19 marzo 2010

Ilade del Monti, sublime «tortura» da duecento anni

di Franco Gabici
Duecento anni fa, nel 1810, uscivano i primi due volumi della traduzione dell’«Iliade» di Omero nella versione di Vincenzo Monti, un’opera che il grande grecista Manara Valgimigli definì «originalmente bella, e tra le più compiute e perfette e stupende di tutta la letteratura italiana» . Il terzo volume fu pubblicato l’anno seguente, ma già l’anno successivo uscì una seconda edizione che faceva ammenda dei moltissimi errori contenuti nella prima. Una terza edizione in due volumi venne alla luce a Milano nel 1820 e infine, dopo cinque anni, uscì nel 1825 l’edizione definitiva. L’incipit montiano dell'«Iliade» («Cantami, o Diva, del Pelide Achille / l’ira funesta che infiniti addusse / lutti agli Achei…» ) è sicuramente uno dei più famosi della nostra letteratura e tiene testa, in fatto di popolarità, all’inizio della «Divina Commedia» . Altri, prima di Monti, si erano cimentati nella traduzione di alcuni canti del testo omerico, da Lorenzo Valla ad Angelo Poliziano, da Scipione Maffei a Ugo Foscolo, ma solamente Melchiorre Cesarotti aveva pubblicato nel 1786 una traduzione completa in prosa.
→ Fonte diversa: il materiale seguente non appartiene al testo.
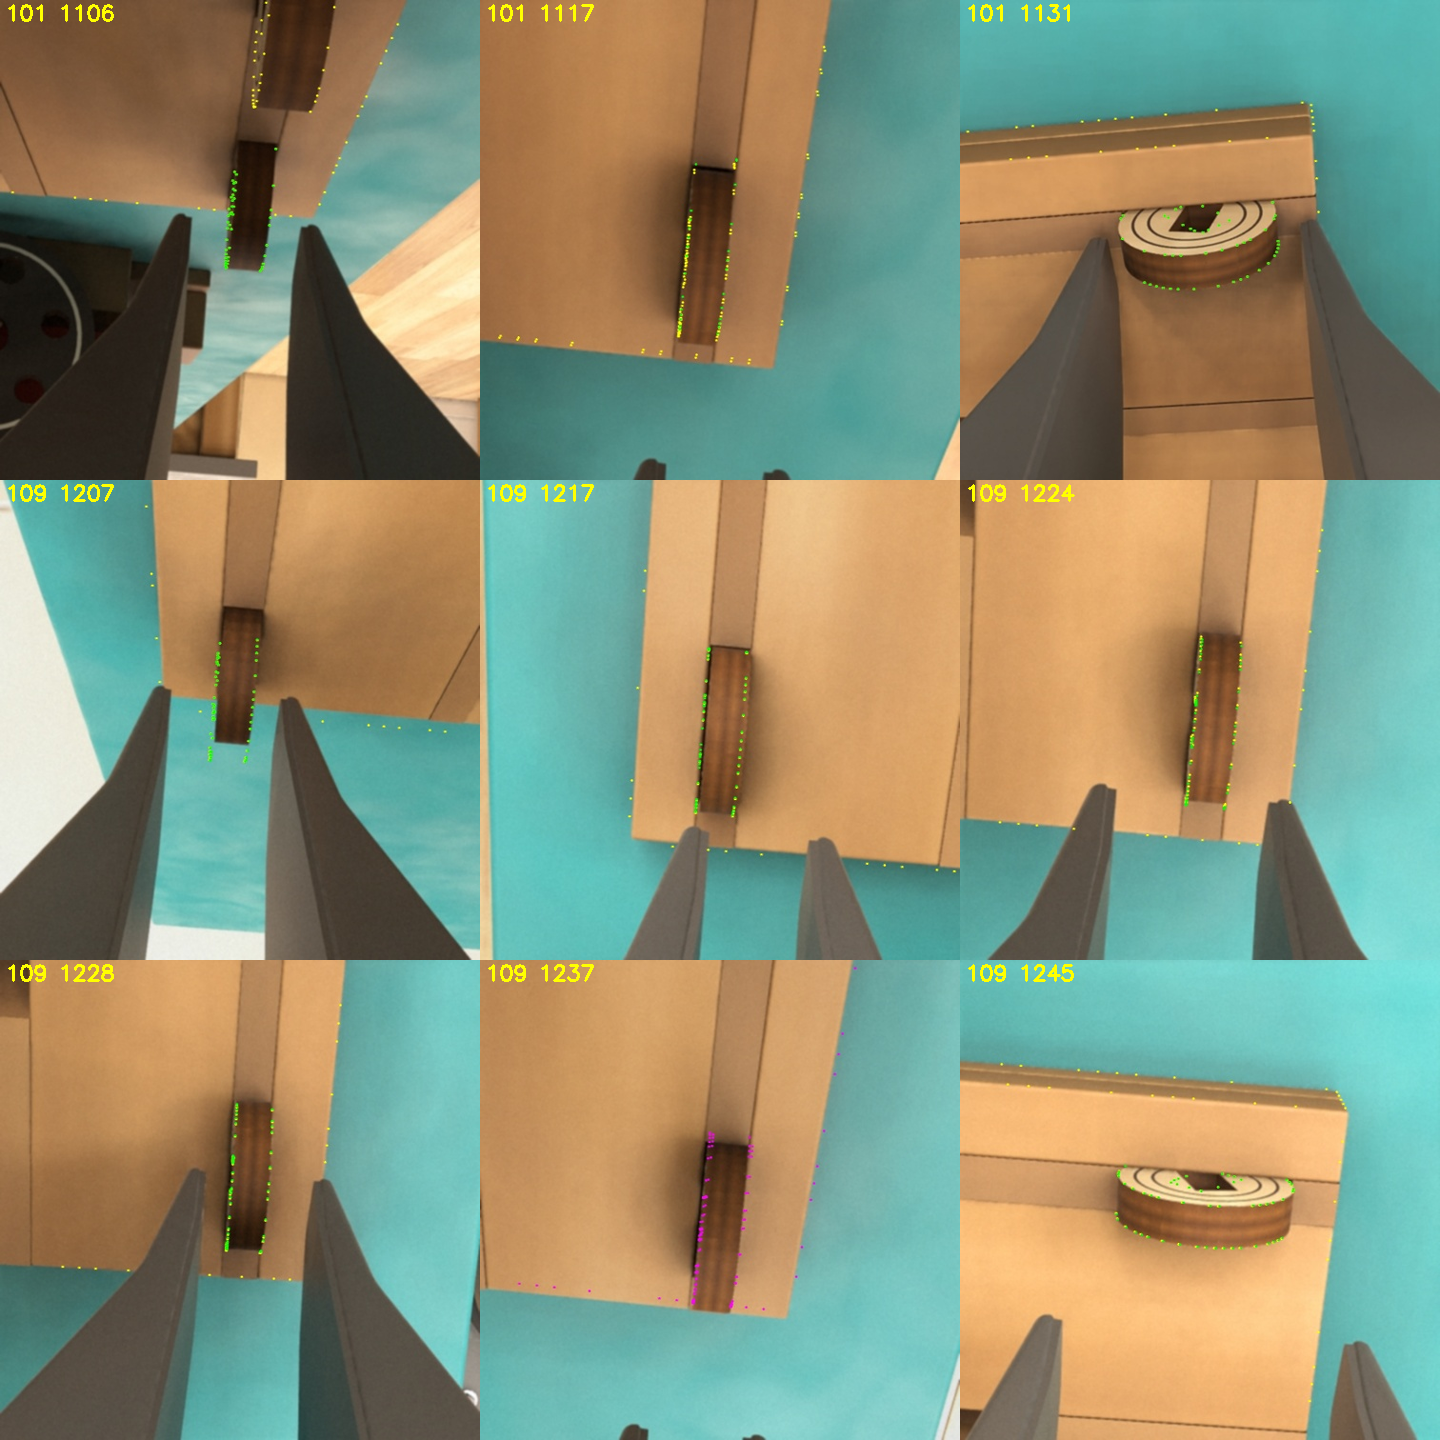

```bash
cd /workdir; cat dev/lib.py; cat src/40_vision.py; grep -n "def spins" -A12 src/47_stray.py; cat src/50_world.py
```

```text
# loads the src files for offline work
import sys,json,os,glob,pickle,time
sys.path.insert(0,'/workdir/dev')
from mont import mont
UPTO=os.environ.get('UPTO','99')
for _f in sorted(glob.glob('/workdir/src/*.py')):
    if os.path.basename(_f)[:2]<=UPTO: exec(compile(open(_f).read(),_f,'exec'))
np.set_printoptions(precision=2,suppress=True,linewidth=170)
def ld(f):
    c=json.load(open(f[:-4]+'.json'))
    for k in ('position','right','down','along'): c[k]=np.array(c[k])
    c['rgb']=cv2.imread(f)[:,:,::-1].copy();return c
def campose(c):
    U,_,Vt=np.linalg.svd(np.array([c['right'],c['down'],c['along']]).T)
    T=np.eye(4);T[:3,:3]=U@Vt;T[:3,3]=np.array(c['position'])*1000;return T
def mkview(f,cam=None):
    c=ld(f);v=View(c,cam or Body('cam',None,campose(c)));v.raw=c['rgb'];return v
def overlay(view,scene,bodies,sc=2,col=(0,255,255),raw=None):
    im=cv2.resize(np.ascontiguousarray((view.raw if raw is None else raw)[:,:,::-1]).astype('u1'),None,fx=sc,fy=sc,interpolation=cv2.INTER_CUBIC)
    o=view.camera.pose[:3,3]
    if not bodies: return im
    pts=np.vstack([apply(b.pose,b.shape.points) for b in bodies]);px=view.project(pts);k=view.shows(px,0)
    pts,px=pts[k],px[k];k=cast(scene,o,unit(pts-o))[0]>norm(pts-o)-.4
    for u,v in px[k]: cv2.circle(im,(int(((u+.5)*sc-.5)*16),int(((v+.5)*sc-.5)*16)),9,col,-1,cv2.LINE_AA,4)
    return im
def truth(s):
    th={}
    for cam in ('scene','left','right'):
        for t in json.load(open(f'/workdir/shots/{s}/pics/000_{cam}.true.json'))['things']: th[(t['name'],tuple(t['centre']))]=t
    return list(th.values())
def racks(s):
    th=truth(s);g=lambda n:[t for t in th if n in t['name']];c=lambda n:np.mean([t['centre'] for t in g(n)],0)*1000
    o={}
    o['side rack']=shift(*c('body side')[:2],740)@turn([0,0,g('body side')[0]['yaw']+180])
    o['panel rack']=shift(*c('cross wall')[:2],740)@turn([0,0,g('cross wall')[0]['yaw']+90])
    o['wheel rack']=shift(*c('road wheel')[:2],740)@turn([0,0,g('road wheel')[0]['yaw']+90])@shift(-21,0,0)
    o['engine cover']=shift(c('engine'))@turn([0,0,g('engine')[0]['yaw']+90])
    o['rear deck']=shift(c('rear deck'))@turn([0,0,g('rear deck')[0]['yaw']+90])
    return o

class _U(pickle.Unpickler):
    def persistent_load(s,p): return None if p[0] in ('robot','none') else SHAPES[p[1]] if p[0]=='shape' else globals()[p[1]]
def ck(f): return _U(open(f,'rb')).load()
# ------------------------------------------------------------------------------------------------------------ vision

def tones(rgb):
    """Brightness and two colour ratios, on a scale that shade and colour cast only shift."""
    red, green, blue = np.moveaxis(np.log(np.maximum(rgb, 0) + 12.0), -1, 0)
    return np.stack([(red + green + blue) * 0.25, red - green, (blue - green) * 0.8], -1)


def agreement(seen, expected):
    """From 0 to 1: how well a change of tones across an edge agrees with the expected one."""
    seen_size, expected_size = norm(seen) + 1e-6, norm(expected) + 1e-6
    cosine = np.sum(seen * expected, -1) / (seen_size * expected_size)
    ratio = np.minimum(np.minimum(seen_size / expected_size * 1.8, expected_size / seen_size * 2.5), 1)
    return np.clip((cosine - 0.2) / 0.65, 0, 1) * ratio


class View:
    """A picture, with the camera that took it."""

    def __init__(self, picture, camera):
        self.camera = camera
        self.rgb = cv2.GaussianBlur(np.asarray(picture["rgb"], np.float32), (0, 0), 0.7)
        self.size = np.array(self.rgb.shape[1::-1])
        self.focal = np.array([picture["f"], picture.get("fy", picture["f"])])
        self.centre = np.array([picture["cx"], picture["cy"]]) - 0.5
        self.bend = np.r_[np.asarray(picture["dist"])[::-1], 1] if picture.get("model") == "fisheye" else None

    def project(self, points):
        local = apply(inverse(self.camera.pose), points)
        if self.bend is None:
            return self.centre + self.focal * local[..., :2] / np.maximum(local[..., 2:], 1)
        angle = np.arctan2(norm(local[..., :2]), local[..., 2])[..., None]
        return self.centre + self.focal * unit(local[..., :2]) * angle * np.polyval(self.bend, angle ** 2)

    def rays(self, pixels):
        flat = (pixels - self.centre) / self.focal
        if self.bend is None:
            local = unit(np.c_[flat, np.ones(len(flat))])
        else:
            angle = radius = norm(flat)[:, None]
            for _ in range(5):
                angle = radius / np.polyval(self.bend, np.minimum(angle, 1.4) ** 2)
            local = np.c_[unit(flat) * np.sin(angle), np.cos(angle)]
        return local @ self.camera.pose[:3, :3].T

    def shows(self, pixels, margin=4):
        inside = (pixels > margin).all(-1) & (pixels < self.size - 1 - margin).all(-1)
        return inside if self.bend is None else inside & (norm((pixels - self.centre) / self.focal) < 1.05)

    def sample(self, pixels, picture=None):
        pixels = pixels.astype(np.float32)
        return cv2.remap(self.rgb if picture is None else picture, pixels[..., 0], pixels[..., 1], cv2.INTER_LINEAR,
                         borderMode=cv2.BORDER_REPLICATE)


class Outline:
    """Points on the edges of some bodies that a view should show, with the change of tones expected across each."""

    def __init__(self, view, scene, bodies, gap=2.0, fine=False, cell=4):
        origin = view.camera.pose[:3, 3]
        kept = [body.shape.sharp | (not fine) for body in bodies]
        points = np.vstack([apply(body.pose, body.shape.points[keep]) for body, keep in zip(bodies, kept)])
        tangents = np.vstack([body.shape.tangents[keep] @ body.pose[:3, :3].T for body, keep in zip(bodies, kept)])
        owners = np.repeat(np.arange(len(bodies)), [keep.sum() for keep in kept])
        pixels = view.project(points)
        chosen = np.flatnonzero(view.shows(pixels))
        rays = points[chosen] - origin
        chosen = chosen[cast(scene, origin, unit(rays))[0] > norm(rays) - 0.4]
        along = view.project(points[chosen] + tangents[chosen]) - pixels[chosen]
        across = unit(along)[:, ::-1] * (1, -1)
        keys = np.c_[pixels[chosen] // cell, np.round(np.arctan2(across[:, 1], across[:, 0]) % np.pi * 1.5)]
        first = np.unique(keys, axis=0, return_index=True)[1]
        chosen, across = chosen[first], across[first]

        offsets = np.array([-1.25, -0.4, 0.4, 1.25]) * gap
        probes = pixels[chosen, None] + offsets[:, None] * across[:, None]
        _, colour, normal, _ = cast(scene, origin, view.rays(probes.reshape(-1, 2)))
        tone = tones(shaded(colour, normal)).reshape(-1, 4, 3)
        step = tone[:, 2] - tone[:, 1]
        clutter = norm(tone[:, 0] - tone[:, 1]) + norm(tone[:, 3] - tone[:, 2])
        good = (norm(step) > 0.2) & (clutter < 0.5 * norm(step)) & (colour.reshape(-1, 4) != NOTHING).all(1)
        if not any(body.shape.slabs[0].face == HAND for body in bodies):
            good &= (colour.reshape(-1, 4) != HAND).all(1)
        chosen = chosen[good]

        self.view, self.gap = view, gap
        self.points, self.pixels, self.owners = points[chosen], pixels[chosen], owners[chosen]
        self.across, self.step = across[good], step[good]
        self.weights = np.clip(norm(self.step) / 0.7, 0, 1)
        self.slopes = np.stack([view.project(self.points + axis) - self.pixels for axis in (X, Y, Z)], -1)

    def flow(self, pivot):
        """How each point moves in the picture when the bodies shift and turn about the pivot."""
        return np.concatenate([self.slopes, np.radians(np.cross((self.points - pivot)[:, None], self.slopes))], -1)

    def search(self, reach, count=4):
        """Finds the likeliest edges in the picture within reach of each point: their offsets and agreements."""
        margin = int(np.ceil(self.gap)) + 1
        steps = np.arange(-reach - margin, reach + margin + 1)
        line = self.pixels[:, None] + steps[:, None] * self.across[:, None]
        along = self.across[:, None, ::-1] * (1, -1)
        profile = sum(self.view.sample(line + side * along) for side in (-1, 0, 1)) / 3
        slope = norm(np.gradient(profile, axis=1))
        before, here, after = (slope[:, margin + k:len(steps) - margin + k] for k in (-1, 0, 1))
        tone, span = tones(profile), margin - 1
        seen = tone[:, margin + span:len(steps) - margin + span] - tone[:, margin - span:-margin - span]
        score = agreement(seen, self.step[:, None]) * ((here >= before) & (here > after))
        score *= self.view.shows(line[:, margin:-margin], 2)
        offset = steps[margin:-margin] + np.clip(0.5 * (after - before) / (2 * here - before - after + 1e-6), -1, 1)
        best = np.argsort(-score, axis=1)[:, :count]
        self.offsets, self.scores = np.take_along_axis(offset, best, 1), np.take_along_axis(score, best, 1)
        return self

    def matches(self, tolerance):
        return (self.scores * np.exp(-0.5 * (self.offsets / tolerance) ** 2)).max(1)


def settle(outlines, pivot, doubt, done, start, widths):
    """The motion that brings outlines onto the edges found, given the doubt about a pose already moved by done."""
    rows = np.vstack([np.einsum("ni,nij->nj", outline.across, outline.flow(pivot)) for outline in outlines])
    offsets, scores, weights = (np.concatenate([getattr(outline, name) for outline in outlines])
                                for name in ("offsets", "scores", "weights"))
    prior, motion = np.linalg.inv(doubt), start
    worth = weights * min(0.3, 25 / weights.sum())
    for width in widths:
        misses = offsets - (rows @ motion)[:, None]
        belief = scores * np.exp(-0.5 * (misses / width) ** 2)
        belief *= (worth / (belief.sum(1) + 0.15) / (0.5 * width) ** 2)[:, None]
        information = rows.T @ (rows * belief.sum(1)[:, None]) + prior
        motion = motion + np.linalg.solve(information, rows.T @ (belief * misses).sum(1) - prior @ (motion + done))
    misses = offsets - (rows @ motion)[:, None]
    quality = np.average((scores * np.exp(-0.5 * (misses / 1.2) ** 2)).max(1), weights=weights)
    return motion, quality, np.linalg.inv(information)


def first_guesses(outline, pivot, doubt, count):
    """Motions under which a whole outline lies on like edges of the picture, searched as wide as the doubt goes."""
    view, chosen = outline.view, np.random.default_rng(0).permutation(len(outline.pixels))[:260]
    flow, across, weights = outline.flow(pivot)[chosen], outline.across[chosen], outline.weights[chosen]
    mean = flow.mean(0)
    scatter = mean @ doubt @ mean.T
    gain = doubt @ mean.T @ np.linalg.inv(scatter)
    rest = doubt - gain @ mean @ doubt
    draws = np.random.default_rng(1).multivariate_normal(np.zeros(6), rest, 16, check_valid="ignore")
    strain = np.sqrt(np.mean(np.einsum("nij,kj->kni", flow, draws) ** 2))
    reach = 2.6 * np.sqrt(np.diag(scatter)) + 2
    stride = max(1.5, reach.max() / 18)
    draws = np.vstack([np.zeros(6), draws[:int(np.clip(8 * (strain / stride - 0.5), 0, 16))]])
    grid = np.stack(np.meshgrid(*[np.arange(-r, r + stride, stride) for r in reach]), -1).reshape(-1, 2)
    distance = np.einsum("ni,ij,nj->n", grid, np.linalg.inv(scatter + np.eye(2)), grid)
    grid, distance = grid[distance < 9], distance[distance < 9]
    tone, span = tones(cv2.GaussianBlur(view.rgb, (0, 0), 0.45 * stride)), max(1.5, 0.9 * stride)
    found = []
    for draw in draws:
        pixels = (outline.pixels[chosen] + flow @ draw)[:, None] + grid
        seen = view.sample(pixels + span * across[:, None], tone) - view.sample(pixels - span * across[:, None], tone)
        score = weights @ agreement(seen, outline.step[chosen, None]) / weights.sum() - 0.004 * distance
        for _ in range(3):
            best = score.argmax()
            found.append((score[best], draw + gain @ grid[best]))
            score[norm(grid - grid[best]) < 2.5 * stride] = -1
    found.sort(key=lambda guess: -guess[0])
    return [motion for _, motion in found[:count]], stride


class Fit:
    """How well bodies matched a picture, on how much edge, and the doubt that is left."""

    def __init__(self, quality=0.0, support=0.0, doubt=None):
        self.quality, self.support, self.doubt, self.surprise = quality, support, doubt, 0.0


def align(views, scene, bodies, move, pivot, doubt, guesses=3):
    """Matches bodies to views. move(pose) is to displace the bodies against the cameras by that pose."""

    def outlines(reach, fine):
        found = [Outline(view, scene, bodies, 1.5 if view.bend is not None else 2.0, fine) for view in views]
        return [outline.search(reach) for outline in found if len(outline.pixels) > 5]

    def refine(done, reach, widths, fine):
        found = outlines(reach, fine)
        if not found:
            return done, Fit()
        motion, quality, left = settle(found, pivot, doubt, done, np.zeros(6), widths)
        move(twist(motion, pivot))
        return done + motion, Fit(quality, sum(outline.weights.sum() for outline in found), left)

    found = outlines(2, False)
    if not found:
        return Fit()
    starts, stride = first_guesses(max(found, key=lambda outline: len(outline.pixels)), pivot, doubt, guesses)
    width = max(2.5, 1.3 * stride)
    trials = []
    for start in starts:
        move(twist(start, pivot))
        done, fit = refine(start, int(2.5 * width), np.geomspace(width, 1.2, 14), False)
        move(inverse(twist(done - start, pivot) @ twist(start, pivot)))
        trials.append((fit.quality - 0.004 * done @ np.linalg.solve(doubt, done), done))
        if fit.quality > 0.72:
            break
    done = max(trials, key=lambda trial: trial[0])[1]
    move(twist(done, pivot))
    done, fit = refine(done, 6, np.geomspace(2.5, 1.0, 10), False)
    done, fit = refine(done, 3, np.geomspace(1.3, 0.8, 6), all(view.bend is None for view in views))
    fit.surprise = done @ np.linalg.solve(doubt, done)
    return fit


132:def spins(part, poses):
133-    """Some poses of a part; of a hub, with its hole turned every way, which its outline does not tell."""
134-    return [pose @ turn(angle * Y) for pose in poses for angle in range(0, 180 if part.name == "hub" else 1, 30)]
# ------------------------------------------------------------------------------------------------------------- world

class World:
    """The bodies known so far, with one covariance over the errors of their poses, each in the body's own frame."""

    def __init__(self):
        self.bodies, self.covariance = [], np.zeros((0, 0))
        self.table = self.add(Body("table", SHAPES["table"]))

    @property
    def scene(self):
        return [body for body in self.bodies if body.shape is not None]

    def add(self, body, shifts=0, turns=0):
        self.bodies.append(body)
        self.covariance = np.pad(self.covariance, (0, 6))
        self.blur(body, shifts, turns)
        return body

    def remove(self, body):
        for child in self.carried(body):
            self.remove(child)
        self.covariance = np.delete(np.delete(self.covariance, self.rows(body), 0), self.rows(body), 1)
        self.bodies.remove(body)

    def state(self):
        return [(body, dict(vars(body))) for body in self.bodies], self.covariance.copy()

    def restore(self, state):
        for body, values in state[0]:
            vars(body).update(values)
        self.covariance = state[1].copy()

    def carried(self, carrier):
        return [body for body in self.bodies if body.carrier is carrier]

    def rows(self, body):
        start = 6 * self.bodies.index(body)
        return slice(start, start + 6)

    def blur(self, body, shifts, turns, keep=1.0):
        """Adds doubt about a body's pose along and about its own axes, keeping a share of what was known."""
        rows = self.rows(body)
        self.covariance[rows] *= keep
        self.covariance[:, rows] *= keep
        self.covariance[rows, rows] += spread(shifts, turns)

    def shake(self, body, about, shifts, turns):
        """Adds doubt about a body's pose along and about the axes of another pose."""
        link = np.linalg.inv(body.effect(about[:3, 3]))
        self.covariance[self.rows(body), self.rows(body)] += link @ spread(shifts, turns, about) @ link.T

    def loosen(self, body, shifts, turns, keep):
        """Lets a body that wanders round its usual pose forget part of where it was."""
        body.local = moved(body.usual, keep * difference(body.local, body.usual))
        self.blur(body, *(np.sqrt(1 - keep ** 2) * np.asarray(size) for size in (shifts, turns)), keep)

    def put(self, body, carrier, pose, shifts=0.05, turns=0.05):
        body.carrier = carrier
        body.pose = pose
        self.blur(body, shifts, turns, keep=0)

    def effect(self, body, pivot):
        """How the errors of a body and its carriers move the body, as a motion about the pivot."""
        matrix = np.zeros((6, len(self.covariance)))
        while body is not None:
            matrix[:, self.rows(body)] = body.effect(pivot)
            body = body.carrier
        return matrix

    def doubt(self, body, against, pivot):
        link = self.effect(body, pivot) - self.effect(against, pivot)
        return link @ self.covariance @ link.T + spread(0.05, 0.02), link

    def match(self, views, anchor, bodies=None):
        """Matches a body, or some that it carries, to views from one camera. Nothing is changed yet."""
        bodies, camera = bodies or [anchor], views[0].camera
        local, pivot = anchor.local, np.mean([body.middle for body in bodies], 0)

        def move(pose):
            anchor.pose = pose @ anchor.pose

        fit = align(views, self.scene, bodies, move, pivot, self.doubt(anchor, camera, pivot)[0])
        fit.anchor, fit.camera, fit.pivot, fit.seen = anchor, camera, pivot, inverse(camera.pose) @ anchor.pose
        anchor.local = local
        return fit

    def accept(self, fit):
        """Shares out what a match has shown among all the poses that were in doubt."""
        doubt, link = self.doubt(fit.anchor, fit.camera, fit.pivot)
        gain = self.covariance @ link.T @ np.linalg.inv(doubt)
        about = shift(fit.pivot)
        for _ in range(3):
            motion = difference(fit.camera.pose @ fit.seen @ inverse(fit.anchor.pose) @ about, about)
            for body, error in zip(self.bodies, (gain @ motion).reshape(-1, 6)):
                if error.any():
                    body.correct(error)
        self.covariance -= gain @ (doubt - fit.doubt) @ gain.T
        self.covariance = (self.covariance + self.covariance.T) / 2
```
La traduzione dell’«Iliade», a giudizio del Monti, era considerata difficilissima tant’è che alcuni anni prima, nel 1807, aveva pubblicato un saggio dal titolo «Considerazioni sulla difficoltà di ben tradurre la protasi dell’Iliade» dove si legge che «tradurre la protasi dell’Iliade, conservare l’economia del testo, eguagliarne la sublime semplicità e contentare la critica, giudico ch’ella sia per poeti italiani opera disperata».
Nello stesso anno anche il Foscolo, che si era cimentato nella traduzione di alcuni canti, pubblicò «Esperimento di traduzione dell’Iliade» e criticò non poco il Monti perché aveva tradotto l’«Iliade» senza conoscere il greco. Il Monti, infatti, che pure con una severa autocritica lamentò spesso questa sua lacuna, aveva tradotto l’«Iliade» basandosi su versioni latine e italiane e questo procedimento non piacque al poeta dei «Sepolcri» che, si dice, apostrofasse il Monti con questo distico: « Questi è Monti poeta e cavaliero/ gran traduttor dei traduttor d’Omero » . Giacomo Leopardi, invece, era del parere che Monti non fosse da considerare un poeta ma « uno squisitissimo traduttore » . La popolarità della traduzione del Monti è dovuta soprattutto alla circostanza che la lettura della sua Iliade finì nei programmi ministeriali della scuola media inferiore e chi ha qualche anno sulle spalle ricorderà l’impatto con questo linguaggio ostico che non trovava alcun riscontro nella parlata di tutti i giorni. Già quel « Pelide » era una parola difficile, ma procedendo nella lettura era tutto un fiorire di parole astruse che andavano da un misterioso « inimicolli » al « feral morbo » , dai « coturnati Achei » a un incomprensibile « accomiatollo » e via via fino alle « divine quadrella » che volarono per nove giorni nel campo acheo e che il professore ci spiegò essere delle frecce. E dal momento che la lettura era pressoché incomprensibile, ai poveri studenti veniva imposto l’esercizio della parafrasi, che detto in altre parole voleva dire riscrivere l’Iliade nel linguaggio corrente vanificando così, a parere degli studenti, tutta la fatica del Monti.